Monday, April 27, 2009

Job 27-42

Following the dialogues with Eliphaz, Bildad, and Zophar, the Book of Job concludes with three monologues and an epilogue. The monologues are those of Job (chs 27-31), Elihu (chs 32-37), and God (chs 38-41). Job's monologue presents his final defense of his integrity, focusing on the problem of understanding/wisdom in ch 28. The idea is that human wisdom is insufficient to comprehend Job's situation, and God alone is capable of understanding. Thus, the best man can do is fear God and turn from evil. Job then seeks to demonstrate that this has indeed been the course of his life.

Elihu's monologue has probably been over analyzed because he has not previously been mentioned in the book. His message probably serves two primary purposes.

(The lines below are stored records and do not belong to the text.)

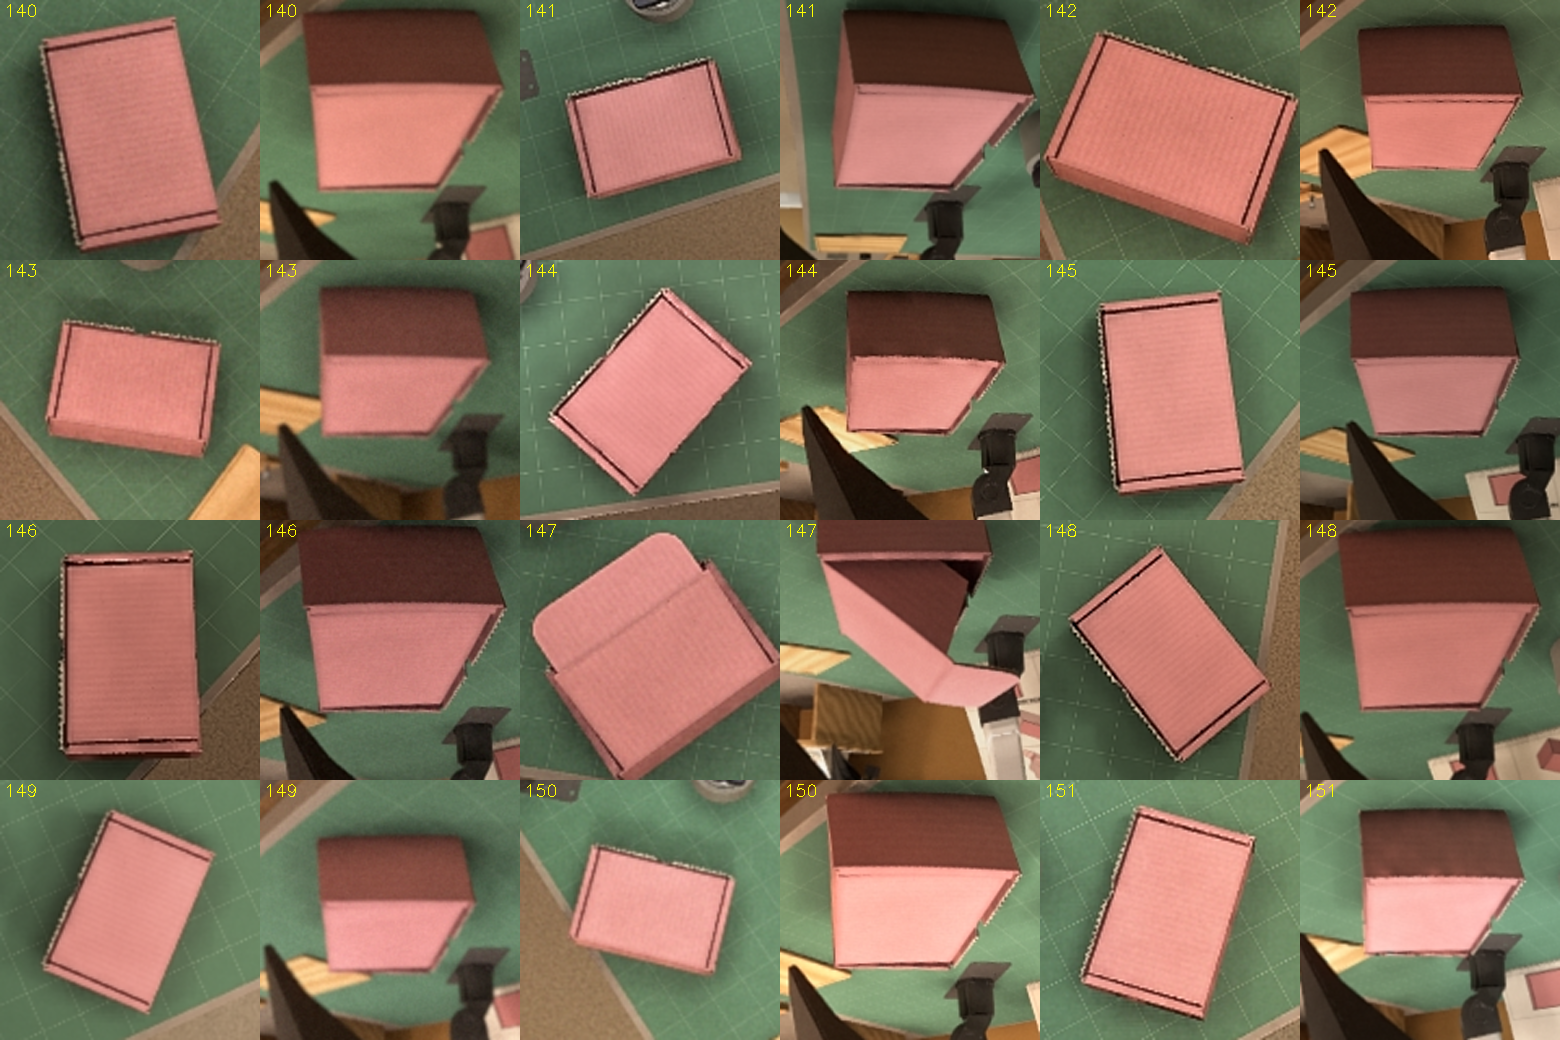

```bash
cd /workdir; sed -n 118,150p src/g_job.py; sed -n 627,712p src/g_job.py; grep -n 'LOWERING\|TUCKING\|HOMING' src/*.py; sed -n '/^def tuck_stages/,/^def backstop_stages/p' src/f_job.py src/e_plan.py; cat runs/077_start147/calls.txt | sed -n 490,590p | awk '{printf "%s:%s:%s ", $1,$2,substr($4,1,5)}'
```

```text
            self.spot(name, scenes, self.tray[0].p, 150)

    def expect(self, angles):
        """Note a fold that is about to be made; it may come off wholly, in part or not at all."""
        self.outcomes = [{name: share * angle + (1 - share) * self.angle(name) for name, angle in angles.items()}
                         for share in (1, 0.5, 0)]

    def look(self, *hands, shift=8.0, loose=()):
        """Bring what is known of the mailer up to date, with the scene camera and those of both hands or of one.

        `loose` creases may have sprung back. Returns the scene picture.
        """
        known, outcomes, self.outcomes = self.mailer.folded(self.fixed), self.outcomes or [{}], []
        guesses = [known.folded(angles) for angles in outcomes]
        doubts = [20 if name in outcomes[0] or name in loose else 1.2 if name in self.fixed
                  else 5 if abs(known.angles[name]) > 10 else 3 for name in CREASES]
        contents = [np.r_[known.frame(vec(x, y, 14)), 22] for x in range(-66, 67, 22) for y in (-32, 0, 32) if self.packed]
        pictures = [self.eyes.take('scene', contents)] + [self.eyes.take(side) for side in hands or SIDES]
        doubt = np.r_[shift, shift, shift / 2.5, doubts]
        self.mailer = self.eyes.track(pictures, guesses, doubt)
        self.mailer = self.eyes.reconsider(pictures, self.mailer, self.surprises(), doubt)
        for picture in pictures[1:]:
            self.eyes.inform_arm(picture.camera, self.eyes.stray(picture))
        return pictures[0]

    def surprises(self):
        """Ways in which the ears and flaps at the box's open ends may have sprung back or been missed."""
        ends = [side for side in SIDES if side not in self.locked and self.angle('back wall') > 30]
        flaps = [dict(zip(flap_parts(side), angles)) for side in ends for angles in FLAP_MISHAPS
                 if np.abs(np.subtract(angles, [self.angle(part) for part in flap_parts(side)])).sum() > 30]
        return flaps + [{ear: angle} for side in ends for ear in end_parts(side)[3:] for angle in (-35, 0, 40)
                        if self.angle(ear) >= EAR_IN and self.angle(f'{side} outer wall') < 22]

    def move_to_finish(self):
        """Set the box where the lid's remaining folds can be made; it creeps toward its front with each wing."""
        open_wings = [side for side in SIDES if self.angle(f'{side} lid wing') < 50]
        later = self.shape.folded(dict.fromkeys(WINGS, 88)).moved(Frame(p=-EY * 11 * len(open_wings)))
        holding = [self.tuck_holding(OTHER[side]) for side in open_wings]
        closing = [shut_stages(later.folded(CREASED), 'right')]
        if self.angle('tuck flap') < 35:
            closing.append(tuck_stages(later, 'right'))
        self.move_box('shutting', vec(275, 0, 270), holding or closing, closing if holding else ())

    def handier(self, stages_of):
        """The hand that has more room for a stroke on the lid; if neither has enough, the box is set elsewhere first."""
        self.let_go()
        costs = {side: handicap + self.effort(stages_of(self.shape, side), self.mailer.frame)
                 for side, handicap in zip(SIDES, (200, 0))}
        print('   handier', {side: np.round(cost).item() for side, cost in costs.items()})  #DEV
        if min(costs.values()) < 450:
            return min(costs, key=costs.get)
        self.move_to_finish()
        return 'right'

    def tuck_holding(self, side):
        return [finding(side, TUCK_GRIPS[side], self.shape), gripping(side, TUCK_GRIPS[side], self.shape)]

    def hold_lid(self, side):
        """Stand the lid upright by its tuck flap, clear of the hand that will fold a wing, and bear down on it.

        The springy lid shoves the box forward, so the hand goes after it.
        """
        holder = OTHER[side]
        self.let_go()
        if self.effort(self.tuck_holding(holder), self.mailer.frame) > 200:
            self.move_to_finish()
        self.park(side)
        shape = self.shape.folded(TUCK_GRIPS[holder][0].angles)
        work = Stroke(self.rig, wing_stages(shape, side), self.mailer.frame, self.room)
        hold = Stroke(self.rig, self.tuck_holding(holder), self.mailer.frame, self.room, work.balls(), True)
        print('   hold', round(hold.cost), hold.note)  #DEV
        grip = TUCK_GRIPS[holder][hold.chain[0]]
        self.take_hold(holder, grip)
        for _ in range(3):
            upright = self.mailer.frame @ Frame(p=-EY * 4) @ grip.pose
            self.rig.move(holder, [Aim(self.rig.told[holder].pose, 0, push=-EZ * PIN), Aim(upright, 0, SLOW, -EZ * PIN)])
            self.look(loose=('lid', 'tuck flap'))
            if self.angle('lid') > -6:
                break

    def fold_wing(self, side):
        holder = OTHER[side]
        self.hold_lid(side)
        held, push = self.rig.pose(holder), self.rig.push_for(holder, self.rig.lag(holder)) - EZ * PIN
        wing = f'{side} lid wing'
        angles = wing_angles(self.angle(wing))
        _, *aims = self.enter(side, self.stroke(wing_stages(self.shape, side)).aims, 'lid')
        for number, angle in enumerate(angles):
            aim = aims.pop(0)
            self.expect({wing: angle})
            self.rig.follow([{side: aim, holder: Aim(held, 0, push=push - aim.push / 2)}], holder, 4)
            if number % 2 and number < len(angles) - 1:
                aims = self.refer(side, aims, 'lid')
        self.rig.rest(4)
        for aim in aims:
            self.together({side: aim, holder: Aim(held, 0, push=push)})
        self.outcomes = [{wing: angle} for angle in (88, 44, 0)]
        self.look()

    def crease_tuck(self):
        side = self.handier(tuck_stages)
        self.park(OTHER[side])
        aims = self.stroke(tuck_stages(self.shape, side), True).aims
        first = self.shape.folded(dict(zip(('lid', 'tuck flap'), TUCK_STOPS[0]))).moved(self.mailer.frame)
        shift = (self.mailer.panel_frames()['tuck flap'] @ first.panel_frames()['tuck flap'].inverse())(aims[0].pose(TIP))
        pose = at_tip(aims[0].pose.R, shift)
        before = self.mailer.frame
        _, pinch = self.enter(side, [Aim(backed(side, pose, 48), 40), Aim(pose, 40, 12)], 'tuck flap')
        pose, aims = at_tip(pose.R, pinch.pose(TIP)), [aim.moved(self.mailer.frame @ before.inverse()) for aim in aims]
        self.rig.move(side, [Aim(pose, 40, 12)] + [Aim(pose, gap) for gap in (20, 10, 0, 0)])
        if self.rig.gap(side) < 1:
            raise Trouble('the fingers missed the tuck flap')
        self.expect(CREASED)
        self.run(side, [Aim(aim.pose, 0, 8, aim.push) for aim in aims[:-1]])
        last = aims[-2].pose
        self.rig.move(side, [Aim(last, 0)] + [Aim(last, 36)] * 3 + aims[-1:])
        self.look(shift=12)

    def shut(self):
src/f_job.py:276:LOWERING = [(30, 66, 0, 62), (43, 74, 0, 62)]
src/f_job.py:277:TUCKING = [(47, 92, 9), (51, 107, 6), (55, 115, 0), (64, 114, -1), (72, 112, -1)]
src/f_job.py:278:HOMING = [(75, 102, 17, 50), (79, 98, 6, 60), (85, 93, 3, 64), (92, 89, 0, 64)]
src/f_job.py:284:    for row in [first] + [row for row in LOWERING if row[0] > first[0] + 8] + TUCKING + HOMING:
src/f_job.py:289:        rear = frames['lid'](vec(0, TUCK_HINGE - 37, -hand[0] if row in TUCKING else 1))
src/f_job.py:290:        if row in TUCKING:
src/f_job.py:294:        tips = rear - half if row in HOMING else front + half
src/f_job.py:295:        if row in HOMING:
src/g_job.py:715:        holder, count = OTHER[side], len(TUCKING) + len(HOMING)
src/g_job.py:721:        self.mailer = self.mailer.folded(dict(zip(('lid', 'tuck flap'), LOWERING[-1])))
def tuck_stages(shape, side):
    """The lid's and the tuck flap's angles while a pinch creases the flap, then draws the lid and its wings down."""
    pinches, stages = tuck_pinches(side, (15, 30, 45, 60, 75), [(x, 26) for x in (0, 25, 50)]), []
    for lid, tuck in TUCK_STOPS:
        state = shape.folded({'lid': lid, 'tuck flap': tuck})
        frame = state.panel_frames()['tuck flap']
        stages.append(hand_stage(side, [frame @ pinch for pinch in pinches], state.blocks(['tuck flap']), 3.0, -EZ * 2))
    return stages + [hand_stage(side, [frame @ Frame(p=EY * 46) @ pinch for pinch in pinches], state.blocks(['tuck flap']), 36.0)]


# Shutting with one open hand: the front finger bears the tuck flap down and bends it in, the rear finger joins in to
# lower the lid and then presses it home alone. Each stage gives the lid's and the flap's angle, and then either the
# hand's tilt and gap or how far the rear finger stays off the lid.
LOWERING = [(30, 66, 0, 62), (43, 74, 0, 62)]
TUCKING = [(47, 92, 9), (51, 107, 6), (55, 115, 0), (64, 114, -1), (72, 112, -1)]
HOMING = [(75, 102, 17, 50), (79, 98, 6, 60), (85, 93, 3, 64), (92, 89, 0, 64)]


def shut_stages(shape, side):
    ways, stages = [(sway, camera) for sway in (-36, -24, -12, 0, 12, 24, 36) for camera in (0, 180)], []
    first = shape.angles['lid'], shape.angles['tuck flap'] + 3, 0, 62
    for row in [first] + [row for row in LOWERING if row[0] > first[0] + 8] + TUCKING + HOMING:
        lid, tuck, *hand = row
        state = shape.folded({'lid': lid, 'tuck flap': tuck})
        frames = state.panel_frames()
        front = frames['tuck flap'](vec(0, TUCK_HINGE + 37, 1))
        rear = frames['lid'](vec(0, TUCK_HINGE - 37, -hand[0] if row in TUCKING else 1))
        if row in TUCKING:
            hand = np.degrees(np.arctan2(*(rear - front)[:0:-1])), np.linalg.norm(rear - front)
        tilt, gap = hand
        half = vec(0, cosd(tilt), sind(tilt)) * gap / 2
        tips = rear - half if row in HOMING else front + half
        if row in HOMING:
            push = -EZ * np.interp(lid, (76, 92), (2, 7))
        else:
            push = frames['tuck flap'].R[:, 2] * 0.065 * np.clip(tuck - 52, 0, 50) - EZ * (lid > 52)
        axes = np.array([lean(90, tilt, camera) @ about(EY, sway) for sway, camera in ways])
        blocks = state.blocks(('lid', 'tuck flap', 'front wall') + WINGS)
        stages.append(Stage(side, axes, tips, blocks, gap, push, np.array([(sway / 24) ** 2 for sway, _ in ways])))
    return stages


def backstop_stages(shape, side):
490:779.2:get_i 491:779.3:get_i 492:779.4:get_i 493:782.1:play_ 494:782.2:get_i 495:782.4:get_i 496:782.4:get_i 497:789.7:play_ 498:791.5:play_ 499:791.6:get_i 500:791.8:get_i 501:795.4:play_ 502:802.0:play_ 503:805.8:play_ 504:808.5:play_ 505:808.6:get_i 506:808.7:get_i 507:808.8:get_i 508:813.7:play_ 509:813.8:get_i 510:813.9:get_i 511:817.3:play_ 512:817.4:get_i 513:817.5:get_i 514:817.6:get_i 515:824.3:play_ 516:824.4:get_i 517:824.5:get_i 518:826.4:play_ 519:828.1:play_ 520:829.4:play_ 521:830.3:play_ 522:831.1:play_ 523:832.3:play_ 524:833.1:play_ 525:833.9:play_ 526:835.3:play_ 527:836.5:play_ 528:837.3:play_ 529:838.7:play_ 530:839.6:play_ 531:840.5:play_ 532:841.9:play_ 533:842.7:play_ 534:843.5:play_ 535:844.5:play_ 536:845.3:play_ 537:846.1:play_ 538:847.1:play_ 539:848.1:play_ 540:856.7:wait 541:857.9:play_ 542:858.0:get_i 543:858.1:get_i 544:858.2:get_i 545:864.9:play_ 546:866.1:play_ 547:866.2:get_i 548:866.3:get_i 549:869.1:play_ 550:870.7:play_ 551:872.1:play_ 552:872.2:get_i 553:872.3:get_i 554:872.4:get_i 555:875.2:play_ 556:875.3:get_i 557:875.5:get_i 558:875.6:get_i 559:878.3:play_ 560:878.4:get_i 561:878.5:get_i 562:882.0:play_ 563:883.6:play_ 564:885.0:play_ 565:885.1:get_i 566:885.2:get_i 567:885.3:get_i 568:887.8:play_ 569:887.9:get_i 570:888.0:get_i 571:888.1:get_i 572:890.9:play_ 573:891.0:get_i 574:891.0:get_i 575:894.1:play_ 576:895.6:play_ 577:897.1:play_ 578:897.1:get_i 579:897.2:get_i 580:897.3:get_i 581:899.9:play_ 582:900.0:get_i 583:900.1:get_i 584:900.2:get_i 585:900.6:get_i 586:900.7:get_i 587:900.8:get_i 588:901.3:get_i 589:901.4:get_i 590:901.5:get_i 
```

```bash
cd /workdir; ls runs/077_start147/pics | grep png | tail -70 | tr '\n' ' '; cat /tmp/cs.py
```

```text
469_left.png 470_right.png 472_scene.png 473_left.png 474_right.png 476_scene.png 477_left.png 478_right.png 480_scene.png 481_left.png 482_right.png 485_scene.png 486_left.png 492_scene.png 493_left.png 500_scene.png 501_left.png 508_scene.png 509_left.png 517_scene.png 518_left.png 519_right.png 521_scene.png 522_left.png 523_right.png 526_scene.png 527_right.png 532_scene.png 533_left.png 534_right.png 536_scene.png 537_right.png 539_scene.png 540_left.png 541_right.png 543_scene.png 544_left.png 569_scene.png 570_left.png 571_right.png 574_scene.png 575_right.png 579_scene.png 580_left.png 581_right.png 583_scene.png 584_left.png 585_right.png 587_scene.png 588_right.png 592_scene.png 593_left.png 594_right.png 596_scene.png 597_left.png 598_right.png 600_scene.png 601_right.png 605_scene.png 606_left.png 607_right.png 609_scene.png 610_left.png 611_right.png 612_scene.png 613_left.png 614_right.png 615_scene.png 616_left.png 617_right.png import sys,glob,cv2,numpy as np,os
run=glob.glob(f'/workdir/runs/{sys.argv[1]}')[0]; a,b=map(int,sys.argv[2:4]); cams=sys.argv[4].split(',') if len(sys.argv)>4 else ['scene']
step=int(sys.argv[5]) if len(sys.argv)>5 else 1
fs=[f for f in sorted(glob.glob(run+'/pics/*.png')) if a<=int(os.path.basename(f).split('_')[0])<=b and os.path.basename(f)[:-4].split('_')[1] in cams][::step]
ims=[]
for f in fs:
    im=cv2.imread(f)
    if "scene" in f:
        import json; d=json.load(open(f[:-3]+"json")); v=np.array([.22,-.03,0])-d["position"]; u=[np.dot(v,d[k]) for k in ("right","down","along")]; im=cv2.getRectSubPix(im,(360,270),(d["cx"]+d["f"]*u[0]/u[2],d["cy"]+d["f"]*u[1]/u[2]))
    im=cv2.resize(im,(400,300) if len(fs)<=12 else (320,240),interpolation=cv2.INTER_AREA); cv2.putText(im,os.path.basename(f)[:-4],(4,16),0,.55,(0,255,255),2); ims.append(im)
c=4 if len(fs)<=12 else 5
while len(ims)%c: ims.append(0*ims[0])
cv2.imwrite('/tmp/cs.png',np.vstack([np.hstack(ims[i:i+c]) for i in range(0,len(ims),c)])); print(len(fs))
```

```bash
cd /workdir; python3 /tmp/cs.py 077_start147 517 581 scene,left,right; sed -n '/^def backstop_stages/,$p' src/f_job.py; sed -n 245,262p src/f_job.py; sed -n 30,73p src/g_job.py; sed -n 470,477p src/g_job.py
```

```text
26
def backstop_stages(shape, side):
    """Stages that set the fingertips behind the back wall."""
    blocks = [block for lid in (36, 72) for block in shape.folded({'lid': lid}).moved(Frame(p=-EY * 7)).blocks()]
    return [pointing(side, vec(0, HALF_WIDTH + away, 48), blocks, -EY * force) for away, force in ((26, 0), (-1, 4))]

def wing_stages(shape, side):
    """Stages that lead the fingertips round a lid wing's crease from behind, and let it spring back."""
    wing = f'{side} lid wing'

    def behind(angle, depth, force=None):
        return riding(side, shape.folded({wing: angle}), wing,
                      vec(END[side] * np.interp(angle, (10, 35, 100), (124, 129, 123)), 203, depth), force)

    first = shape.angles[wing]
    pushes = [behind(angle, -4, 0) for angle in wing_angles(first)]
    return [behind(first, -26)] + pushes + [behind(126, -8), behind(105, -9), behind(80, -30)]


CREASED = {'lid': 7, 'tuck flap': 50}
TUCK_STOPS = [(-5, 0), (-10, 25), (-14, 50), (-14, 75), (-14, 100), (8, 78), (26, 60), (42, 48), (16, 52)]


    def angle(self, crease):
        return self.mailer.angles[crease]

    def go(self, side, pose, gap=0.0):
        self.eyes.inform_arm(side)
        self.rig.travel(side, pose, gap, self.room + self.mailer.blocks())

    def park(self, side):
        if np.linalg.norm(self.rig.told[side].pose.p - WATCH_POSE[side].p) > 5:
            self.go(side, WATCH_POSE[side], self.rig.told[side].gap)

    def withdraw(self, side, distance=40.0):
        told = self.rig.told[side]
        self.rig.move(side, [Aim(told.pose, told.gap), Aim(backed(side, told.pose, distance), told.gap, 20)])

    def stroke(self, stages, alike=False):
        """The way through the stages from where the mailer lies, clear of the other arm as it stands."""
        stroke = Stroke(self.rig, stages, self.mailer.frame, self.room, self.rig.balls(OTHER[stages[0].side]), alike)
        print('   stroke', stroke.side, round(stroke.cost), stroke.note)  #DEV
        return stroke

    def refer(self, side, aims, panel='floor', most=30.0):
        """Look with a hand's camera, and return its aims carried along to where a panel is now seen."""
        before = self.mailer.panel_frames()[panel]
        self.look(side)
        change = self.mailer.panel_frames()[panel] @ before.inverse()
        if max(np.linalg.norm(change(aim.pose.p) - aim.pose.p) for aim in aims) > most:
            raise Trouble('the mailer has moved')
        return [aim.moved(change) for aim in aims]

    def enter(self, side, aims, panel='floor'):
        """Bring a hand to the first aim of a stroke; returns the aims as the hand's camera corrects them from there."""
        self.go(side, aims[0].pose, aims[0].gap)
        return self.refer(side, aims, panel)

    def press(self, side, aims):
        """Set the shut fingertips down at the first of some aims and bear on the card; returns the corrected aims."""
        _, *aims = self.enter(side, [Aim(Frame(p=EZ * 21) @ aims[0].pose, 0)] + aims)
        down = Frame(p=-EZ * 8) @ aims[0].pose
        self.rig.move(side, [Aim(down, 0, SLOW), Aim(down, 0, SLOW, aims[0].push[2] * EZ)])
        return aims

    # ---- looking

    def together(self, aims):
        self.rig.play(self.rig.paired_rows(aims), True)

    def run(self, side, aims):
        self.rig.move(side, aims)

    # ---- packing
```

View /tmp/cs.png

First, he puts forth the instructional element in suffering, that is, that suffering presents an opportunity for learning. This has not been suggested in any clear way in the book up to this point. Second, Elihu's speech serves to heighten expectation for God's appearance on the scene. In other words, he serves to increase the tension.

God's monologue does not address Job's concerns. He does not explain himself. Instead, he takes the "Pauline" tack, "Who are you, O man?" But in his response God emphasizes both the demonstration of his wisdom in the making of creation and the care he continually exerts in providence, giving his statement an "if God so clothes the grass" character that Job picks up on.

The Epilogue. Does Job repent? If he does, of what does he have to repent? God says that Job spoke truly concerning him. Instead, a better translation is "I comfort myself upon dust and ashes. That is, even in the midst of my scraping myself upon the dust heap, I comfort myself with the vision and knowledge I now have of God. Lest anyone think this is a new idea with me, I borrowed it from The Word Became Fresh by Dale Ralph Davis, pp. 118-119, footnote 18.